David Boies, the Adelphia bankruptcy, and "Amici LLC," Chapter
2:
The Wall Street Journal reports this
morning that Max Shulman, a senior partner at Cravath, representing
Deloitte & Touche
LLP, has written to the judge presiding over the Adelphia bankruptcy
(Southern District of New York, #02-41729) protesting both the
"fees and tactics" of Amici, the document-management
company partially founded and owned by colleagues and relatives
of David Boies.
According to Shulman’s letter, the requirement to use Amici was
"foisted" on his client and Amici had an "economic
lock-up"
on the document database by making it too costly to migrate to
any competitor. Furthermore, the database was populated with
patently irrelevant documents including menus, cookbooks, travel
brochures, and shoe catalogs. (We all know people waste time
at work, but this puts the indirect imprimatur of a federal court
on exactly how they waste time—with food and fashion fantasies,
and vacation planning.) In sum, Shulman writes: "Using
Amici has been a disaster."
Philip Korologos, the lead Adelphia lawyer at Boies-Schiller,
retorts that his firm "didn’t select" the documents, and that Amici’s
pricing and performance have been "competitive."

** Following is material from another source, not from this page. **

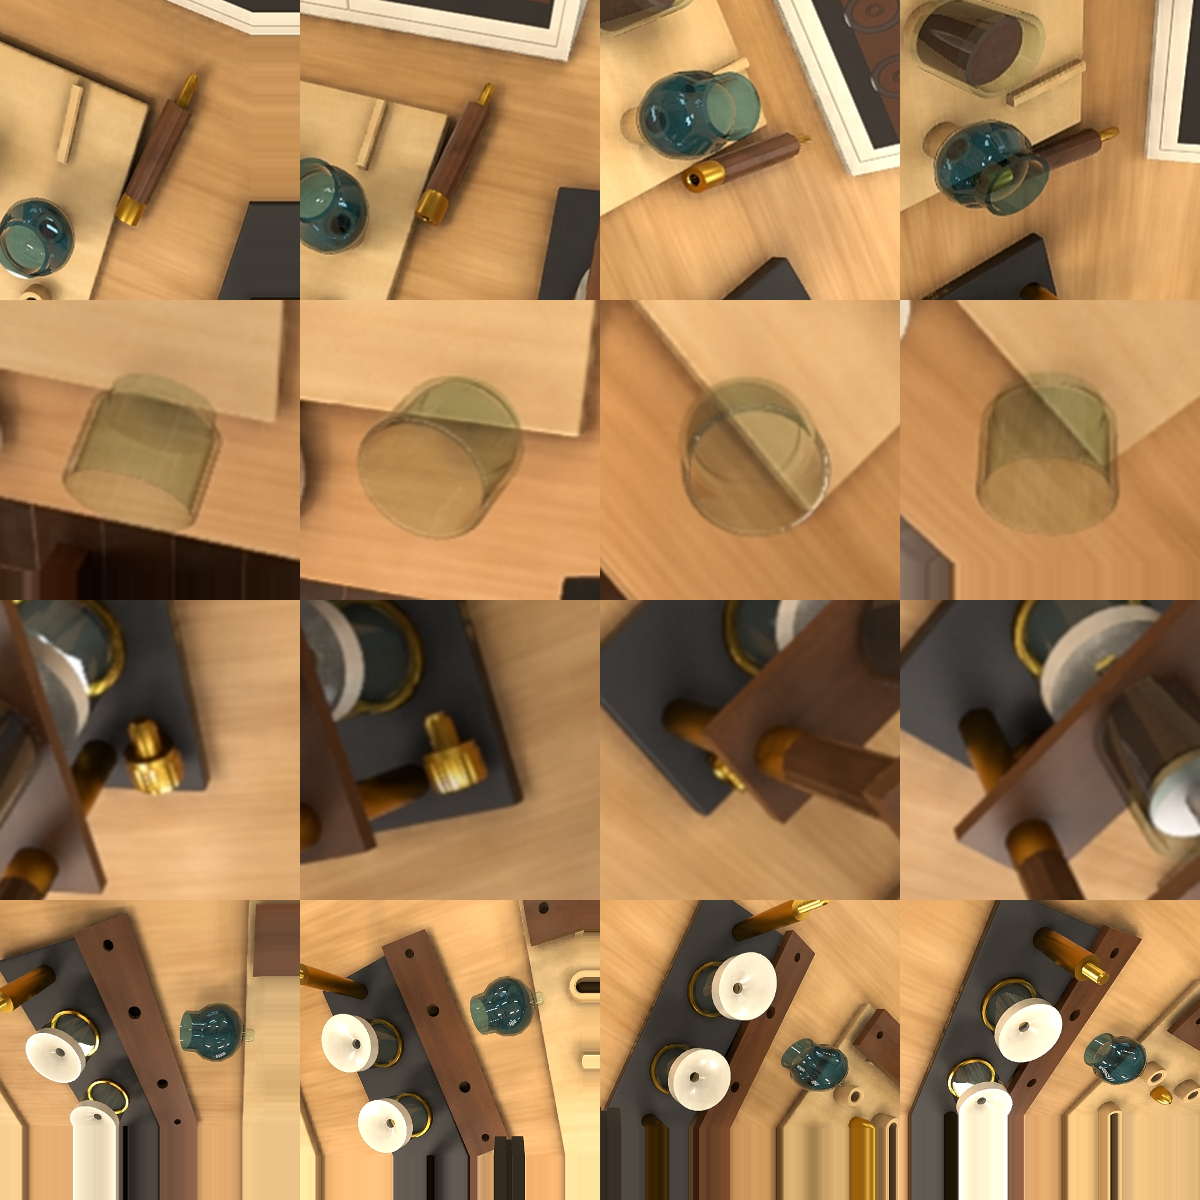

Entertainment value aside, I return to this unfolding saga for
the hard steel of the business and economic issue being vaulted
to prominence: No matter how long and hard one may work at
establishing a reputation—in this case, that of Boies-Schiller
for league-leading counsel on good corporate governance—one
can put that reputation at risk in a heartbeat through mis-steps.
Clients’
memories for value lists and mission statements are short, and for discordant behavior at odds with those declarations
are long.
I have communicated with both Messrs. Shulman and Korologos in
hopes of obtaining more "primary source" material. Why
do I think we have not heard the last of this?